Lamb loves to travel. A look at her 2013 logbook shows how far she’s roamed: New Zealand, Australia, and Fiji last January, with a few days in Los Angeles; Florida for two weeks in July; and a week in Tennessee in November, where she really enjoyed the Grand Old Opry. Early this year, she plans to visit Mexico, then Paris and London in the spring, and take a river cruise in the fall.
How did she arrive at her retirement nirvana?
Twenty-five years ago, Lamb maximized her RRSP contributions to save on taxes. In 2005, she received a package from her employer; she credits a financial advisor for helping her invest that pension money wisely.
Lamb suggests people approaching retirement “start aggressively planning at age 50 – sooner is even better.” Her sons, age 32 and 30, are taking her advice: They both have plans already.

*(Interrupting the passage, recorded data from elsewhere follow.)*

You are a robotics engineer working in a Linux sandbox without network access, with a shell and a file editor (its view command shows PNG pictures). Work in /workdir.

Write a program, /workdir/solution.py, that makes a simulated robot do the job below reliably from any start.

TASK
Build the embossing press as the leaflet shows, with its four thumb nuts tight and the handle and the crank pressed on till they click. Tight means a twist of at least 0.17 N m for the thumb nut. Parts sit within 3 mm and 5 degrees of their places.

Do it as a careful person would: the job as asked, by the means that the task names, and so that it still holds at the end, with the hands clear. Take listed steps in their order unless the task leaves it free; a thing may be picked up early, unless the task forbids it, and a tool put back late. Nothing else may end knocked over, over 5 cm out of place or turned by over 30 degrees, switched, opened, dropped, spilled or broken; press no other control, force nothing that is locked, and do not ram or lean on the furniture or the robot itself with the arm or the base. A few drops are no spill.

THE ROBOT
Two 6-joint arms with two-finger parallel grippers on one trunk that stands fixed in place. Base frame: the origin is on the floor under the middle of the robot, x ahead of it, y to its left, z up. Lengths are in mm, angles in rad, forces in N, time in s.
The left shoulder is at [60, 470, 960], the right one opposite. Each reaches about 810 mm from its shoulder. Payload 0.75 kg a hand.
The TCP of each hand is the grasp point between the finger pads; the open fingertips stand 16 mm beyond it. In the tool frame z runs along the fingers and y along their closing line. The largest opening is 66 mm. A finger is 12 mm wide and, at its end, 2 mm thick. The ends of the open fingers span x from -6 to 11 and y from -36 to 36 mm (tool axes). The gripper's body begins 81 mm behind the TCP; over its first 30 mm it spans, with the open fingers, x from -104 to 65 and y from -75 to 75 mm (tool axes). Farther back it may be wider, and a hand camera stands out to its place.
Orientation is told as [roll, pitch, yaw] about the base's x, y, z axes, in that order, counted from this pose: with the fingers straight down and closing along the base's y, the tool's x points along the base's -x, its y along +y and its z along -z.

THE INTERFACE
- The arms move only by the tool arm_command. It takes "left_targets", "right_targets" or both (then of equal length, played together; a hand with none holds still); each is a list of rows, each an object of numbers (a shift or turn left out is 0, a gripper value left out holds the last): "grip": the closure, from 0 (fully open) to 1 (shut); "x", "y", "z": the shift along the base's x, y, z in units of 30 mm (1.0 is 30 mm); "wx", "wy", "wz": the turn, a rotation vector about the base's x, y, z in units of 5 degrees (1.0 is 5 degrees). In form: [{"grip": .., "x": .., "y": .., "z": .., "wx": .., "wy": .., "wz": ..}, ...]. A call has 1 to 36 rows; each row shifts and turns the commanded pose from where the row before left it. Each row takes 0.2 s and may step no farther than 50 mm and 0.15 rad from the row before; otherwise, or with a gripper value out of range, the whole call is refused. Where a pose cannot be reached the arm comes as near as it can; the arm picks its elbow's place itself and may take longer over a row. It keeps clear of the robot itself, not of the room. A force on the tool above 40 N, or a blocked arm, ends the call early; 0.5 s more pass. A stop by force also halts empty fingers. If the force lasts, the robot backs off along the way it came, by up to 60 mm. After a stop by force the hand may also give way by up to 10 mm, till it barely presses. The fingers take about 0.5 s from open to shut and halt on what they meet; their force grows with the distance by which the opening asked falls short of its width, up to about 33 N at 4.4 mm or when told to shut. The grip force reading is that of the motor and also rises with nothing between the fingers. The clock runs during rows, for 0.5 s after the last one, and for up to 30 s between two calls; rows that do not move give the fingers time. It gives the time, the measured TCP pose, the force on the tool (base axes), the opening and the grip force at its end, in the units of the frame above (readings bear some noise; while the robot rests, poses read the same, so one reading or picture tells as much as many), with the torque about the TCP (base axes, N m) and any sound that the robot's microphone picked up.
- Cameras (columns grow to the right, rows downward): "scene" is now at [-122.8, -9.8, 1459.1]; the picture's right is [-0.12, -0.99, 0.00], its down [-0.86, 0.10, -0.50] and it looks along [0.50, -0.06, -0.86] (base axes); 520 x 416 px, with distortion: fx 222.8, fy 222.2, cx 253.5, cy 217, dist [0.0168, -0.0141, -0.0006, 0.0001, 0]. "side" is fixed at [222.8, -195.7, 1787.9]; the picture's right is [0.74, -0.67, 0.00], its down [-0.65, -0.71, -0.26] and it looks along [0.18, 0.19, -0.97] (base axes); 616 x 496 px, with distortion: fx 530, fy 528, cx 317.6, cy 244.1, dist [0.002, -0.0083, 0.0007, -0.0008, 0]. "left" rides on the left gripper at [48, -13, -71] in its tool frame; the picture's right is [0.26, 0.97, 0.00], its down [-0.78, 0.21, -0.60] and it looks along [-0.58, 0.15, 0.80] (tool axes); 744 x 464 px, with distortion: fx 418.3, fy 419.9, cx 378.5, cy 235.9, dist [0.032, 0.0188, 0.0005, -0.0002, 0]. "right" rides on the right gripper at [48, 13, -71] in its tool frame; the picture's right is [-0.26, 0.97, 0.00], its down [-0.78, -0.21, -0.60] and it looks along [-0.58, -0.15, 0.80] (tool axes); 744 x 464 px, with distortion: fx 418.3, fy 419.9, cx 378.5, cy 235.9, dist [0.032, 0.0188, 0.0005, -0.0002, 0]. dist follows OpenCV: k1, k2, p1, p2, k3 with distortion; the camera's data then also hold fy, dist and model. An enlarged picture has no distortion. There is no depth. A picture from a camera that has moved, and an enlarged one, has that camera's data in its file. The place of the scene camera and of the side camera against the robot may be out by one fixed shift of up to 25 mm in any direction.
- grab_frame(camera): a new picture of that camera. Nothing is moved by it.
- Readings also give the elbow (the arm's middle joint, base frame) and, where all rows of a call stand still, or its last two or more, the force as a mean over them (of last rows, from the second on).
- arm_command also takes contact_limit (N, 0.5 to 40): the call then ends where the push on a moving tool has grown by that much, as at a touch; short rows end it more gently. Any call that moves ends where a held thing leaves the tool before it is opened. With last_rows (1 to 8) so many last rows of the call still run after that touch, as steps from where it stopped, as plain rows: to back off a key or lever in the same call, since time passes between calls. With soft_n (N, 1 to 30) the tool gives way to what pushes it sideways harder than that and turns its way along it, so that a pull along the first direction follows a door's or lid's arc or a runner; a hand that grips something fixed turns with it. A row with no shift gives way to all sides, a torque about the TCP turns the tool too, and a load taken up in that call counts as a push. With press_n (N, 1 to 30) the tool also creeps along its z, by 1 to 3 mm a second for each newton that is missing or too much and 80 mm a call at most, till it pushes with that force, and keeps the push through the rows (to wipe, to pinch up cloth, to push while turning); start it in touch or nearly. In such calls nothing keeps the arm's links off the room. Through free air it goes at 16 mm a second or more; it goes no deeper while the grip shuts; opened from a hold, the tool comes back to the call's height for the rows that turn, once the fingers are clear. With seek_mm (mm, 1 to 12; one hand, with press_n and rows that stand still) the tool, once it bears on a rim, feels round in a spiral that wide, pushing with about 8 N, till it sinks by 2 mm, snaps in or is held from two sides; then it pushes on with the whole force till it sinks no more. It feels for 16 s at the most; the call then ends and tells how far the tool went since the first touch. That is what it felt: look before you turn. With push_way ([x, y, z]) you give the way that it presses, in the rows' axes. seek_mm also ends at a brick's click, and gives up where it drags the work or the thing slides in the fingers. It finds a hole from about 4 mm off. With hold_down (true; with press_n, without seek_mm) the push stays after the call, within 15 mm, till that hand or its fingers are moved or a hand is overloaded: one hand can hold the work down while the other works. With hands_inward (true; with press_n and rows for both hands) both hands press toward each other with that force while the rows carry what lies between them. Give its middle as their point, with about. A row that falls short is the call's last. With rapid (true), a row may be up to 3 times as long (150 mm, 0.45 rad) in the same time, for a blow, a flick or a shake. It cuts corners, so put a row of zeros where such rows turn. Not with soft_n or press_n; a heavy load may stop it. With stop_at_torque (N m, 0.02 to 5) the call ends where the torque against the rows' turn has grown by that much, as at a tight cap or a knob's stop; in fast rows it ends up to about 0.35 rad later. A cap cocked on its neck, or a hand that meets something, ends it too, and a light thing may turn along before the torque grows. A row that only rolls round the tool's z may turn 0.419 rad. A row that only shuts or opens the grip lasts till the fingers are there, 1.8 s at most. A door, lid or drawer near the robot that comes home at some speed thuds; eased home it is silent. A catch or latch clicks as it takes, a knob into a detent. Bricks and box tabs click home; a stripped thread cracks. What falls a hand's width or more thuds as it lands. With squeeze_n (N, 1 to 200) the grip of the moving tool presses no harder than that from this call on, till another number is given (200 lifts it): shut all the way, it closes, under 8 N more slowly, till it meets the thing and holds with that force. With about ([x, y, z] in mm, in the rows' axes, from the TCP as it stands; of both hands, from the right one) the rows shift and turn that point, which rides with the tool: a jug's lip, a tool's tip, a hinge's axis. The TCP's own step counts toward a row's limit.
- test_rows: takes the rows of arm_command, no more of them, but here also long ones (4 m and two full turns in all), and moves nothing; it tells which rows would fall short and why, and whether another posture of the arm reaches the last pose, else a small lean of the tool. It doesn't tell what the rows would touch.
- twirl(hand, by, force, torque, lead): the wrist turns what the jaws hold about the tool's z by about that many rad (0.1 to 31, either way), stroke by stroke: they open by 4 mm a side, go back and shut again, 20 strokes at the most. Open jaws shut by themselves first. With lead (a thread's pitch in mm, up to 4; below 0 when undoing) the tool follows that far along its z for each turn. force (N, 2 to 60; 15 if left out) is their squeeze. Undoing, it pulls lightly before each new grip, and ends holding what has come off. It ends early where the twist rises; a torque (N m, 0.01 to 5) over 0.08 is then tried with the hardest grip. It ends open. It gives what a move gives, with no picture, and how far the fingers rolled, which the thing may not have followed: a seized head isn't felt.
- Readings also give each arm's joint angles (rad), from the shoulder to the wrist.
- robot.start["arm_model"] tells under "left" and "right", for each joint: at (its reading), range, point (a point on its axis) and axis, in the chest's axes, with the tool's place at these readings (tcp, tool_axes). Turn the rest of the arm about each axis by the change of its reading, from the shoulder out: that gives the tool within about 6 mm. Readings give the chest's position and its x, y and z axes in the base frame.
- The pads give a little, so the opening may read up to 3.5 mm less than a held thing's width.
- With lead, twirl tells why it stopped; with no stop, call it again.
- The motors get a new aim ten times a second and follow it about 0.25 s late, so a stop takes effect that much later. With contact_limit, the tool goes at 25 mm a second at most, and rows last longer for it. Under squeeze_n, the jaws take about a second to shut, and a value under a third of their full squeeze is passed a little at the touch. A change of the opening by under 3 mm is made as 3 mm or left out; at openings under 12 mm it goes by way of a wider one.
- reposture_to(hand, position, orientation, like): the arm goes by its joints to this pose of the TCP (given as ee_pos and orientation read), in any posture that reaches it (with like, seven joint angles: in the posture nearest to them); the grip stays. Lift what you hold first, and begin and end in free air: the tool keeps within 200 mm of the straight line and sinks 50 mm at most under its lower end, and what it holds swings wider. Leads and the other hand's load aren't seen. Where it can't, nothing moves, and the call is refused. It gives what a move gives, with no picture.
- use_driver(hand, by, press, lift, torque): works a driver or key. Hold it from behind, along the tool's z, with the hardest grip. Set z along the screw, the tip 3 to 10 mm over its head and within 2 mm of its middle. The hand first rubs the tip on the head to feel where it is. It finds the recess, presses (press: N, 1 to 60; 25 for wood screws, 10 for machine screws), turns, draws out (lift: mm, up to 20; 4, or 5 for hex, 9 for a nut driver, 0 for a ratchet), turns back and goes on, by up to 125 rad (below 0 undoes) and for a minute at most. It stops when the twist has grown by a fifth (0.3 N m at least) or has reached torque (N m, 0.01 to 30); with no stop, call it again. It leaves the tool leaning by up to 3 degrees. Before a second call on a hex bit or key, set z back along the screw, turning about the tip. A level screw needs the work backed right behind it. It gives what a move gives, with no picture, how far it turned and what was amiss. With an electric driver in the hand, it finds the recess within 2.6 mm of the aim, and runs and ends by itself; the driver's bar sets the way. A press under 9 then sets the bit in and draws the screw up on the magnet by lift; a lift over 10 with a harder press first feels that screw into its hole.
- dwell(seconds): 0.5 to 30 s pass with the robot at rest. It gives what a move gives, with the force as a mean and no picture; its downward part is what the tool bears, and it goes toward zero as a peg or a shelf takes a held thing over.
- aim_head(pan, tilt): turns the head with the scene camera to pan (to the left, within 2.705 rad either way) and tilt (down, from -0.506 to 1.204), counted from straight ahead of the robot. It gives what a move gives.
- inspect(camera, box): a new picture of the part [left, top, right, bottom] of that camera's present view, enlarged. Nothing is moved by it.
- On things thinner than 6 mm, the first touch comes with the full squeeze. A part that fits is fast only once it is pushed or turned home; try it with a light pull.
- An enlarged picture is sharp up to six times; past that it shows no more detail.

Now that she’s retired, Lamb has more time for entertaining her family and knitting; right now, she’s working on baby blankets for her two grandchildren. After working non-stop in sales at a pharmaceutical company for 35 years, most of that time on the road, she doesn’t miss her full-time job: “not at all, not for a minute!”
She says she “loves retirement to bits and can’t wait for my husband to retire at the end of 2014.” Enjoying “family, laughter, and exploring new places” top her retirement priority list. “Both my husband and I have worked hard all our lives,” she says. “We’re in great health, young, are financially set and with the sale of our home will have lots of disposable income to play with, rather than have it tied up in real estate.”
Common ingredients for retirement success emerge from Lamb’s and Watson’s stories: Work hard, start saving early, and put as much money into RRSPs as possible. A career-exit strategy helps, too. For best results, this approach calls for sound financial guidance from a trusted advisor.
* 40.4% polled say enjoying an active lifestyle, the number-one response, is most important. “The 2013 Picture Perfect Retirement Contest,” commissioned by Sun Life Financial.